Однако резонанс, вызванный смертью Сыча, не шел ни в какое сравнение с паникой, охватившей страну при известии о смерти видного политического деятеля, либерала и прогрессиста — то есть хорька. Протяжным нескончаемым гудком почтили фабрики (те, что по случайности продолжали еще работать), заводы (те, что не стояли), автомобили, поезда и пароходы гибель надежды русской цивилизации. Десятки законопроектов, соглашений и концессий оказались под вопросом. Западные инвесторы, узнав о случившемся, поспешили вывести капиталы из страны, отечественные воротилы ринулись в эмиграцию. Выяснилось, что экономика страны, ее политическое реноме во многом зависели от личности, так нелепо и страшно окончившей свои дни в Большом театре. Называя вещи своими именами, следует сказать, что процесс вестернизации (иначе выражаясь, процесс реформ, как любили говорить государственные деятели) целиком и полностью связал свое существование с персоной хорька, воплотился в него. Теперь, когда хорька не стало, русские люди увидели перед собой бесхозный пустырь, отчаянное непонятное будущее открылось им. И кто защитит их от неизвестности? Где та мудрая шерстяная лапка, что укажет путь от небытия к бытию? Нашлись журналисты, которые провели параллель между убийством хорька и убийством премьер-министра Столыпина, случившимся, как известно, тоже в театре.
Тут бы объявить покойного Сыча врагом народа, свалить на него одного бедствия страны и смуту — однако все понимали: здесь перед нами не заурядное убийство, но из ряда вон выступающая любовная драма. Да, убит видный политический деятель, но и убийца его — крупный художник. А причиной всему — любовь.
VIПохороны потрясли город. Случившееся настолько шокировало общественность, что, не сговариваясь, постановили — не откладывать похороны, но напротив — произвести их прямо сейчас, пока не разъехались гости, прибывшие на представление в Большой. Таким образом, представление будет как бы продолжено, плавно перейдет от бренного к вечному. И это вполне в духе самого мастера — театрально обыграть даже самый свой уход.
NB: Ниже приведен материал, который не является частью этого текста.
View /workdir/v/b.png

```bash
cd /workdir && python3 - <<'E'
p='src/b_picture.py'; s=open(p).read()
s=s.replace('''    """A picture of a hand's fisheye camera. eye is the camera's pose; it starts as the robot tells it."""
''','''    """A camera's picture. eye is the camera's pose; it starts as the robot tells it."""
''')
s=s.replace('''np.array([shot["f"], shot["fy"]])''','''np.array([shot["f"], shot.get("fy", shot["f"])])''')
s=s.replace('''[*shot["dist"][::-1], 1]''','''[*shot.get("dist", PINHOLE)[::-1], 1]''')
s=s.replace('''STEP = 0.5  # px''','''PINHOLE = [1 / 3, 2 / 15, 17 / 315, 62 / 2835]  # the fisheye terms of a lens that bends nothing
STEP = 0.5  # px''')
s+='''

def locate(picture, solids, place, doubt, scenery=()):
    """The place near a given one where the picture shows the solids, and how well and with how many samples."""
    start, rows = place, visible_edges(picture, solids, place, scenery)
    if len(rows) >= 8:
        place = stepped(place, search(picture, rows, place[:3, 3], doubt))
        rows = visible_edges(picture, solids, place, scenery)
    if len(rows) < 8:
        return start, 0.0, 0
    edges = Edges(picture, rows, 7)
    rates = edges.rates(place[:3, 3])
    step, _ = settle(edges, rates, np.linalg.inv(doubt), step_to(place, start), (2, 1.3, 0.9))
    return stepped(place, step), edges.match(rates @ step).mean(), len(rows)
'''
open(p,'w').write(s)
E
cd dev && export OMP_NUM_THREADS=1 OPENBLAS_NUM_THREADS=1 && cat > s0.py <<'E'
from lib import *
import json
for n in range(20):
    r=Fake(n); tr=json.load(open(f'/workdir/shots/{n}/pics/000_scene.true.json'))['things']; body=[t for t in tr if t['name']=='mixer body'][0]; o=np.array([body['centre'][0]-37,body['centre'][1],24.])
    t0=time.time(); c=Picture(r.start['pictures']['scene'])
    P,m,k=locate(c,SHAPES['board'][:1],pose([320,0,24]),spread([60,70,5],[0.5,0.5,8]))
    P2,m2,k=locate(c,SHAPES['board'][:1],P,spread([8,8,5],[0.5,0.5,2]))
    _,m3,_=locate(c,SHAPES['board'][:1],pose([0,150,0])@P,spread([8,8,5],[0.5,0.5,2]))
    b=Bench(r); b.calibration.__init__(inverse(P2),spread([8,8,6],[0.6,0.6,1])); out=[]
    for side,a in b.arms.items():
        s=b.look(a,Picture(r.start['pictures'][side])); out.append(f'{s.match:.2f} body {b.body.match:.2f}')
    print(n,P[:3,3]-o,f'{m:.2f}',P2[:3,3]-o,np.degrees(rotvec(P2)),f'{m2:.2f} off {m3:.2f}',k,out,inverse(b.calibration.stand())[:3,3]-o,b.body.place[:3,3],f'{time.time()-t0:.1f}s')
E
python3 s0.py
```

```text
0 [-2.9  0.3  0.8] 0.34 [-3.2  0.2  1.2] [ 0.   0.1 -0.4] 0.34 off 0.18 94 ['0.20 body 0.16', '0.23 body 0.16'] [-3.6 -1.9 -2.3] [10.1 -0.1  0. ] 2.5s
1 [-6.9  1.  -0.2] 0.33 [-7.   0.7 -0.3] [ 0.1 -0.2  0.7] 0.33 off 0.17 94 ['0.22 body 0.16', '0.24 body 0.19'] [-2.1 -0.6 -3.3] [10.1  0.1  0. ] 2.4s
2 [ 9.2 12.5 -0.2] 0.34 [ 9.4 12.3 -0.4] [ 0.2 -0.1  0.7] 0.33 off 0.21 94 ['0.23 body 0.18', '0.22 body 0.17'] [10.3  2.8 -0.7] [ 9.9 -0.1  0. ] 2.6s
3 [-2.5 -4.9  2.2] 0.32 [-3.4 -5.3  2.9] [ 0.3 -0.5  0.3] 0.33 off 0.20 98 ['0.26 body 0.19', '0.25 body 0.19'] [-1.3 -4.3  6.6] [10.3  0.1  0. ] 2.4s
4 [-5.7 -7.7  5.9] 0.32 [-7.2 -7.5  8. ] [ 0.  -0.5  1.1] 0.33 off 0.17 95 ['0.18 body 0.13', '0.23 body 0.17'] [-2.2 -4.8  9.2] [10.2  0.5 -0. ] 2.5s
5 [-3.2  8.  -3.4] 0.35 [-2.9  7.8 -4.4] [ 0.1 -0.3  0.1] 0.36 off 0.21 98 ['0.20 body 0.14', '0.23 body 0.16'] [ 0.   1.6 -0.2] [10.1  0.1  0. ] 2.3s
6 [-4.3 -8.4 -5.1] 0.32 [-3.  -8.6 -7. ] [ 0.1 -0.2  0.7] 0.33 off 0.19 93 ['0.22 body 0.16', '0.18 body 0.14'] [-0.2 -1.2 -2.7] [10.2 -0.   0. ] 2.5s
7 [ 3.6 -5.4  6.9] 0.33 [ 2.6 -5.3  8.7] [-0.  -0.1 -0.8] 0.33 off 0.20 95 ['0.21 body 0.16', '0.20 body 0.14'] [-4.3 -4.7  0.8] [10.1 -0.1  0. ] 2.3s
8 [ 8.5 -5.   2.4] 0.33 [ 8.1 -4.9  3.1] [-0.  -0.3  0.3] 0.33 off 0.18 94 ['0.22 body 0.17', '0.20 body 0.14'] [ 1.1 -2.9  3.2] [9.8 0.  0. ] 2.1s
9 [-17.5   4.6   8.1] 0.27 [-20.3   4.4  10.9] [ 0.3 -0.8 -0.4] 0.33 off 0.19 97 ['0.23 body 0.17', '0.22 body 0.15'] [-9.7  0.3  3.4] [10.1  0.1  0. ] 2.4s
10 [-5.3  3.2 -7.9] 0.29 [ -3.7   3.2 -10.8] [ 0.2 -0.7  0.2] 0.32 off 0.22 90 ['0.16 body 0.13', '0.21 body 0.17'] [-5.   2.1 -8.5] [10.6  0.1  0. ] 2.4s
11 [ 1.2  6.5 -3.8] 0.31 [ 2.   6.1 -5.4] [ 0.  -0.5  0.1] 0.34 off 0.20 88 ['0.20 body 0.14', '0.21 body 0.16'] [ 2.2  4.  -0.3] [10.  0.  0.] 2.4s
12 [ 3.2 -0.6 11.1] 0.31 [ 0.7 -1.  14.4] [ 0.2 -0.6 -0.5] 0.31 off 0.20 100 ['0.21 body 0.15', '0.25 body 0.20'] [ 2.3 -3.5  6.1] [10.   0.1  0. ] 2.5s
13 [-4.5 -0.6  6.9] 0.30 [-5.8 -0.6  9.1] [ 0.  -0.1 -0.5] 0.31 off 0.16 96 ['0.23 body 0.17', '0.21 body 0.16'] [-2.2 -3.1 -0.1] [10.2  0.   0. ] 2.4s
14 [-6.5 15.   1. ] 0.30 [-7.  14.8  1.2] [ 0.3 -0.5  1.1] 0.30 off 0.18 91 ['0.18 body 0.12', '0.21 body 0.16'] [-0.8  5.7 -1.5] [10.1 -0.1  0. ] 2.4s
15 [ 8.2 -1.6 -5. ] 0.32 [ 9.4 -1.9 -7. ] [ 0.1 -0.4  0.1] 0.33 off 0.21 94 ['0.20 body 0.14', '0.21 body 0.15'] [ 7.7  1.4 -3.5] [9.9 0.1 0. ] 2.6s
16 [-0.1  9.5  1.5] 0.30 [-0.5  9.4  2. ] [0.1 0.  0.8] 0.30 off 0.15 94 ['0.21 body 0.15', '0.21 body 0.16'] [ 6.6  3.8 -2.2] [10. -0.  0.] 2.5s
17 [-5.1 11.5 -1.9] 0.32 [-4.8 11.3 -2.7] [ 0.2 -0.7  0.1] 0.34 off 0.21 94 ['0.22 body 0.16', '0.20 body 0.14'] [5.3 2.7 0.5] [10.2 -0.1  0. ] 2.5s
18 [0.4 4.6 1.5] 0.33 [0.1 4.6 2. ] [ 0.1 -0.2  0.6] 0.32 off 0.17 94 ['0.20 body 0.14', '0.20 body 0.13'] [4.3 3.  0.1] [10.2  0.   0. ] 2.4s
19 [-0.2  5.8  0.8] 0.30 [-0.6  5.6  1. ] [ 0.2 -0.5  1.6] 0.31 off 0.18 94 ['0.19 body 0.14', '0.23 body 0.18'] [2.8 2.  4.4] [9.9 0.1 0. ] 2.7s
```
Гроб мастера, выполненный из карельской березы (его прислал спецрейсом знаток антиквариата Плещеев прямо из Лондона), несли на руках через весь город — от Пушкинской площади и вплоть до места, где был уготован Сычу вечный покой, а за гробом нескончаемым потоком шли люди. Мэр города сперва предложил везти гроб на орудийном лафете — но художественная общественность отвергла этот излишне помпезный жест. В конце концов, Сыч был гуманистом, проповедовал сугубо частные и даже программно не государственные ценности, как заметила Свистоплясова в телеинтервью. Всей своей жизнью, всем творчеством он показал, что его приоритетами являются личная независимость, свободное развитие личности, разрушение общественных барьеров, отрицание доктринерства. Не государственник, не славянофил, не евразиец — Сыч явился уникальным примером свободного, не ангажированного художника, взрастившего свой талант в казарменной стране. Борис Кузин в некрологе, опубликованном «Актуальной мыслью», назвал его «русским европейцем». Как верно, как точно сказано. Было бы кощунством превращать похороны русского европейца в нечто несоответствующее всему пафосу творчества, в парад государственной машины. При чем здесь орудийные лафеты — и, сменяя друг друга, несли гроб на руках самые радикальные, самые последовательные прогрессисты. Вот подвел плечо под карельскую березу Яков Шайзенштейн, а затем его сменил Леонид Голенищев, вот и Дмитрий Кротов, вот и Петр Труффальдино — один за другим подходили к гробу деятели культуры дабы пройти свои тридцать шагов со скорбной ношей. Следом за гробом Сыча несли небольшой гробик, изготовленный из красного дерева с малахитовыми инкрустациями, — в нем лежали останки хорька. Так дошла процессия до Донского монастыря.